As I said earlier its about tact the way he responded to the interviewers question was off putting itself rude and patronizing and then that made the interviewer the target of this entire thing and Hardy some beacon for our community.
I appreciate what he spoke of referring to it being an important issue it was merely the way he responded and articulated himself in regard to what the interviewer asked of him.
I even said the question was out of left field no question however the interviewer was never meaning to be inciting or rude or insulting when he asked him this question.
I understand he was taken aback however the way in which he responded was what came across as if it was offensive to ask him of his sexuality as in a personal offense to us essentially referring to US as an offense in general based upon our sexuality as human beings.
Kudos to Hardy for responding in an articulate and far more compassionate manner then he did during the interview.

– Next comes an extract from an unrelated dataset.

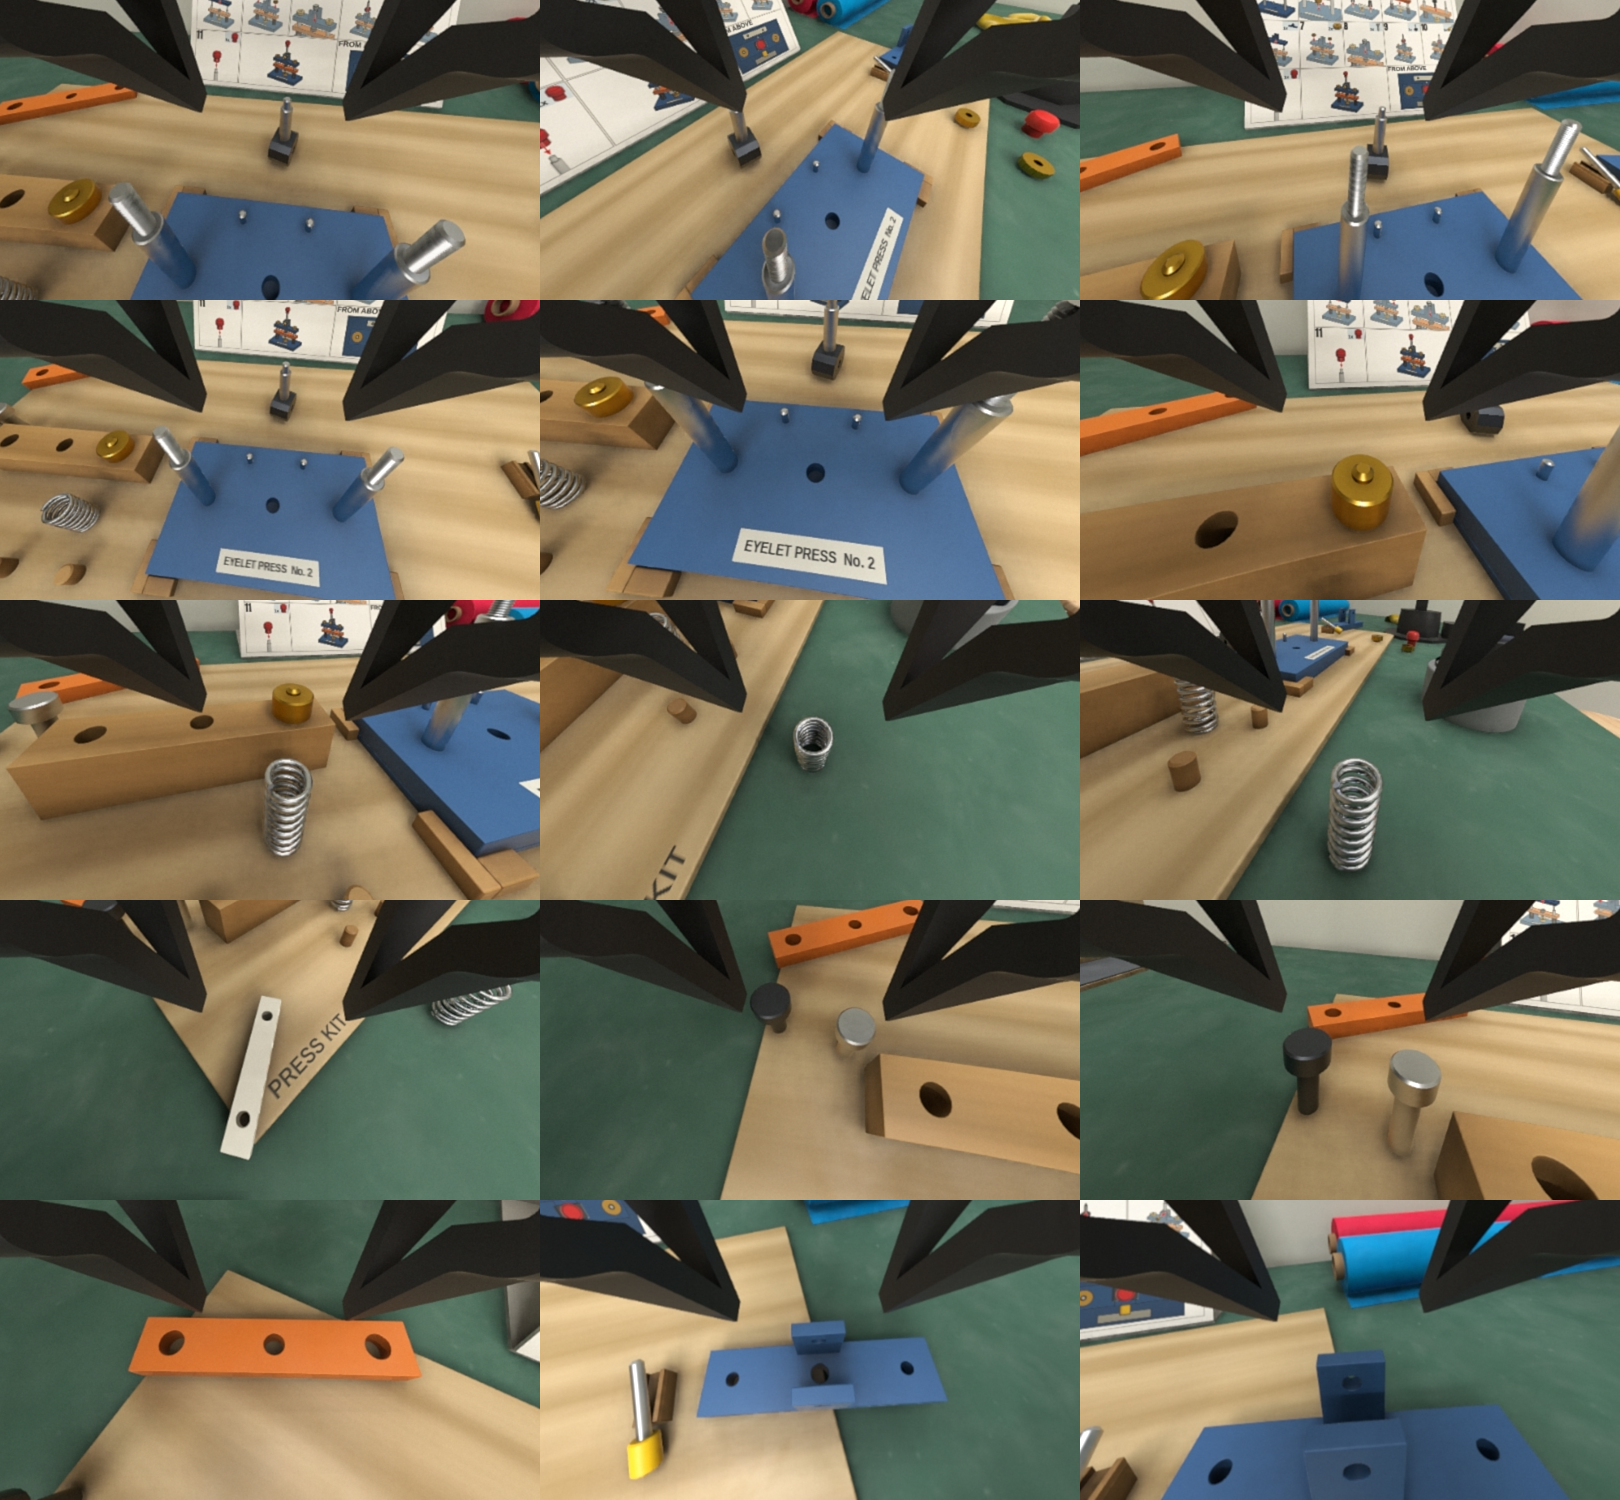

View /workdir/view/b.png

When someone is posed with a question like this they should just realize that yes they do have people who are a part of their fan base who don’t all identify as heterosexual or straight and they should respect that considering we appreciate their art and work and how their art moves us as human beings.
To negate people in that way is off putting and actually drives people away making them think well if they think its insulting then they must think we are insulting the way we are as LGBT americans.
This is the way of the news though it becomes sensationalistic creates controversy stirs things up and in turns creates anger indifference impatience and misunderstandings in regards to incidences such as the One Hardy and this reporter just experienced.
The reporter doesn’t deserve the disdain he has received though his question was not once offensive or rude however realistically yes Hardy was taken aback by the question posed to him at the time.
After reading his response to this I see him in a different light then I had previously considering the tactful and thoughtful way he responded to this incident.
This is what people need to do when it comes to things like this be more articulate about what you are trying to get across and realize that words can very easily be misinterpreted especially the intent of ones words .
Not many actors would have taken the time to address something like this so I respect Mr Hardy for taking the time to do so.
This incident however has no changed my attitude as to how many treat the question of sexuality as if its a dirty forbidden little secret that one should always feel ashamed or embarrassed to ask that mentality should change but alas it never will within this community sad but very ultimately true.
Cam
@Daveliam: said… “@Cam: False equivalency. Has anyone asked Jennifer Aniston if she is straight?”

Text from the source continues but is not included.